Creating a simple encryption program

Question

I'd like to use java to make a cipher of sorts, but im not sure how to go about it.

Basically, I'd want the machine to accept a string of text, say "Abcd"

and then a key, say '4532'

The program should move the characters forward in the alphabet if the number matching the place of the letter is even, and backward if it's odd.

If there is no number, the key should loop around until it's out of characters in the string to change.

the program would then print the key. Ideally, if im pseudocoding this correctly, deciphering the string would be a reverse process only applicable with the key.

I'm guessing i'd use a combination of an array and if/else statements.

I'm not sure where to start.

Example & edit String: 'hello' Key: '12'

a b c d e f g h i j k l m n o p q r s t u v w x y z

Because the corresponding key value is 1, h will travel backwards that many spaces.

h = g

because e has a 2, it'll move forward that many spaces.

e = g

the first l then becomes k, while the second becomes n. The Key is repeated because the string is out of numbers to compare. o turns into n because it's matched with 1.

hello would become ggknn with the key 42.

Answer 1

Find below the class for encyption

public class App 
{
    public static void main(String arg[]) 
    {

        String keys = "12";
        String codes = "hello";
        StringBuilder result = new StringBuilder();

        char[] codeList = codes.toCharArray();
        char[] keyList  = keys.toCharArray();

        int maxCount = keys.length();
        System.out.println("The length is "+maxCount);
        int i = 0;

         for (Character code : codeList) {

             int key = Character.getNumericValue(keyList[i]);

                 if(key % 2 == 0)
                    {
                      int res = code+key;
                      result.append((char)res);
                    }
                    else
                    {
                       int res = code-key;
                      result.append((char)res);
                    }
                 i++;
                 if(i==maxCount)
                 {
                    i = 0;
                 }
             }
         System.out.println("The result is "+result.toString());
        }
}

Answer 2

There are many methods of Encryption, but if you want to learn about Encryption you should start with the study of XOR encryption. XOR Encryption uses a key and XORs the binary code of every character with the key. If the key is longer than the encrypted code it creates a One-Time Pad that is impossible to decrypt.

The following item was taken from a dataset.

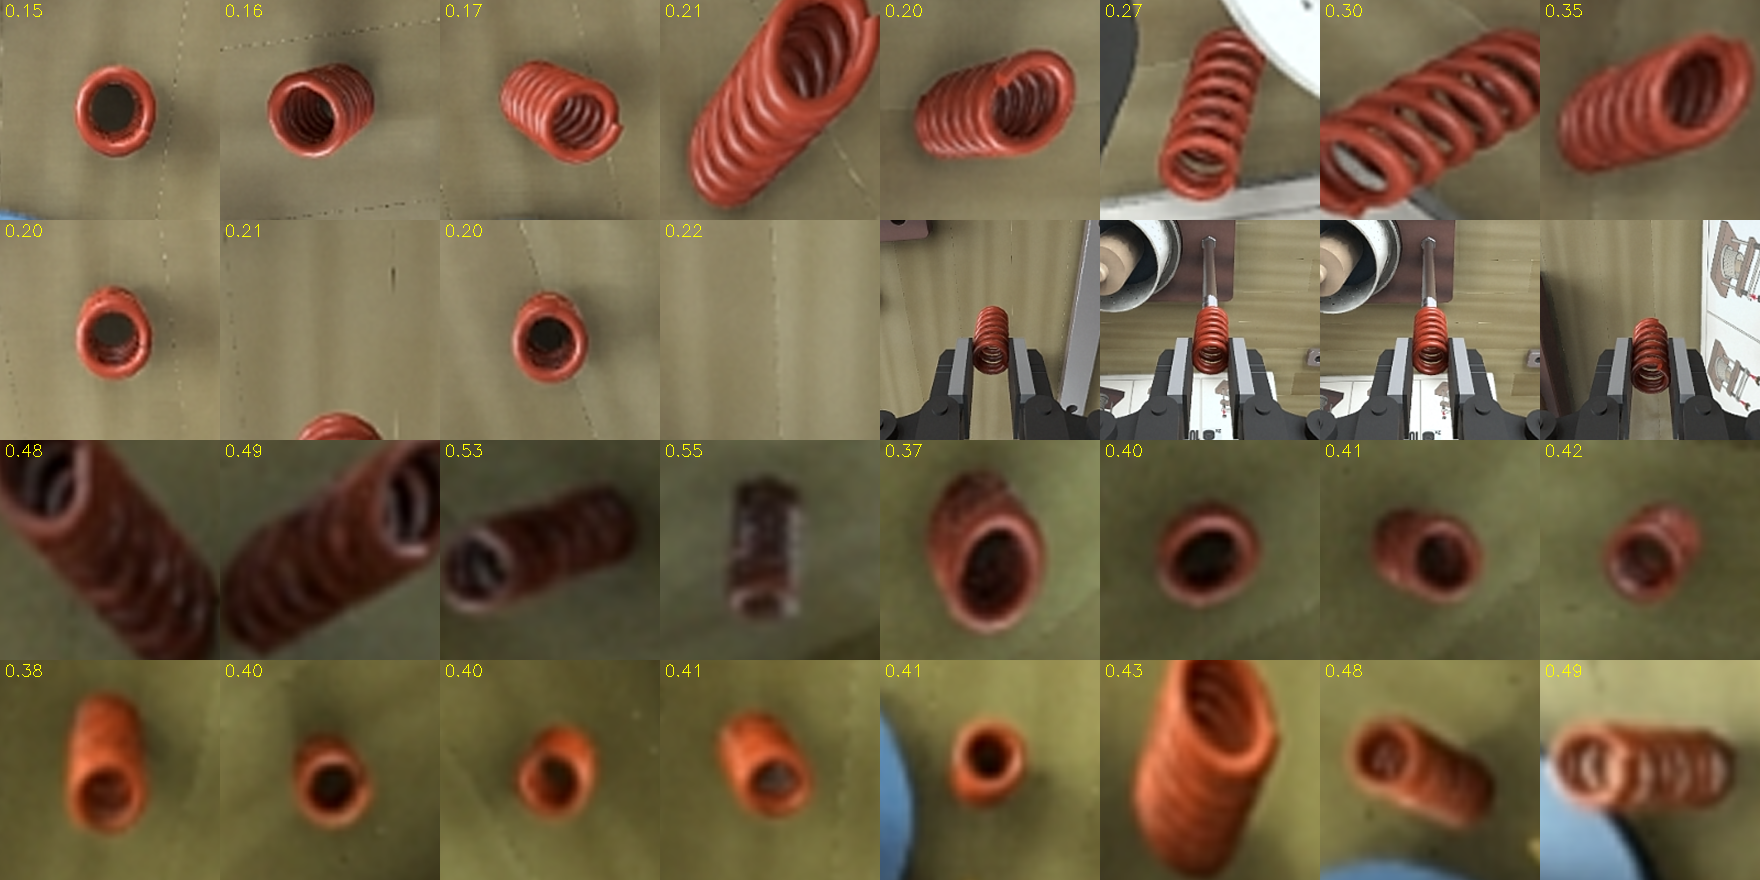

XOR - Exclusive OR - Unlike OR both values can not be true at the same time.

Simple Explanation:

1. Pretend you want to encrypt the string "hello world" with the key 'c'.
2. For every character in the string XOR it with the key c.

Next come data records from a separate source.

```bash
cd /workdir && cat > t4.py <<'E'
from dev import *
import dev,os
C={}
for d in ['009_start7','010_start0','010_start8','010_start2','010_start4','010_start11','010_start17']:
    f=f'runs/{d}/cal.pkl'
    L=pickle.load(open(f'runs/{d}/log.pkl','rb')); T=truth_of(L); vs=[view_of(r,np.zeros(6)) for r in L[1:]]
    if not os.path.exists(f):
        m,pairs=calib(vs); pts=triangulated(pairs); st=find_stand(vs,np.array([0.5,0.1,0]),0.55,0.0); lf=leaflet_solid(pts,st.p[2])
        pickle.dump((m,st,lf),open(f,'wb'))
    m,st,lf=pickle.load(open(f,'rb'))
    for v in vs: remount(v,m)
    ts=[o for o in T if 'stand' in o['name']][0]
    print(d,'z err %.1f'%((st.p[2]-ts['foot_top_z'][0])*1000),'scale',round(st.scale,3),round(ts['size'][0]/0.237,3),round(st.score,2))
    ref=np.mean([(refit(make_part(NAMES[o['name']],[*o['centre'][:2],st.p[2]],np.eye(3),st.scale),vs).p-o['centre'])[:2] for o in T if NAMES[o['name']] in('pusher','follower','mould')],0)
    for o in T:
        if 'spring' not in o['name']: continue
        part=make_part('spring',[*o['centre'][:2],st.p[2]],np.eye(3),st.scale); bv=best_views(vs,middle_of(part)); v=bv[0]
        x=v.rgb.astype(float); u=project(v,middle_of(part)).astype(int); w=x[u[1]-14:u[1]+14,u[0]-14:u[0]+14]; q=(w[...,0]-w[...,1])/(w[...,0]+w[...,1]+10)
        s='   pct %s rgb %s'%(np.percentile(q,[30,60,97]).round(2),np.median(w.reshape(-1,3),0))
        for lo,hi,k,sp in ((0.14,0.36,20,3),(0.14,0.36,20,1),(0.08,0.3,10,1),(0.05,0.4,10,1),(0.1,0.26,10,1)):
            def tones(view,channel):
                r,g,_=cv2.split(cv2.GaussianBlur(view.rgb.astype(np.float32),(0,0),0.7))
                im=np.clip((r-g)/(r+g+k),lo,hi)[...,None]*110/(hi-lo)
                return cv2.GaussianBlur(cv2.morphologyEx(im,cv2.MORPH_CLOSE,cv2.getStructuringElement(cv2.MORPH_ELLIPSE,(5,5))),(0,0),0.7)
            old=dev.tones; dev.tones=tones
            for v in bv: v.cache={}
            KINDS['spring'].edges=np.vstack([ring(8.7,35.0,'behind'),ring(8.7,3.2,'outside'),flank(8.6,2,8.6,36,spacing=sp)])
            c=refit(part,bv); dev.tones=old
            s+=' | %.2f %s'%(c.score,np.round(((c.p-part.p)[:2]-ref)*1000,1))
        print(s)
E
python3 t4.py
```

3. Pretend the binary value of h is 1100011 and the binary value of c is 0010110 (these are made up and will not work) then you XOR every corresponding binary value.

   1100011
   XOR
   0010110
   -------
   1110101
   

1110101 is the XORed binary value.

1. You then cast the binary value back into character and you do this for every step of the encrypted string.

Problems:

Insecure for short keys. but very powerful for long keys and creates a one time pad.

Example code:

http://www.ecestudents.ul.ie/Course_Pages/Btech_ITT/Modules/ET4263/More%20Samples/CEncrypt.java.html

Answer 3

Here are possible steps you can take to do this. This is not an exact and working solution, but it will hopefully get you started.

1. Start by reading input from the console (via Scanner or a BufferedReader for example).
2. Split your input on spaces perhaps, so that you have a String[] of words.
3. Loop through the String[] of words, and loop again for which word. You can have a counter that is incremented in each iteration of an inner loop and gets reset at the end of an inner loop. You can use that counter variable to get a position into the key (key[counter%lengthOfKey]) in each iteration of the inner loop. If the (counter%lengthOfKey)%2 == 0, you have the even number case for the key, else the odd numbered case. Do whatever encryption at that point (simple substitution cipher for example).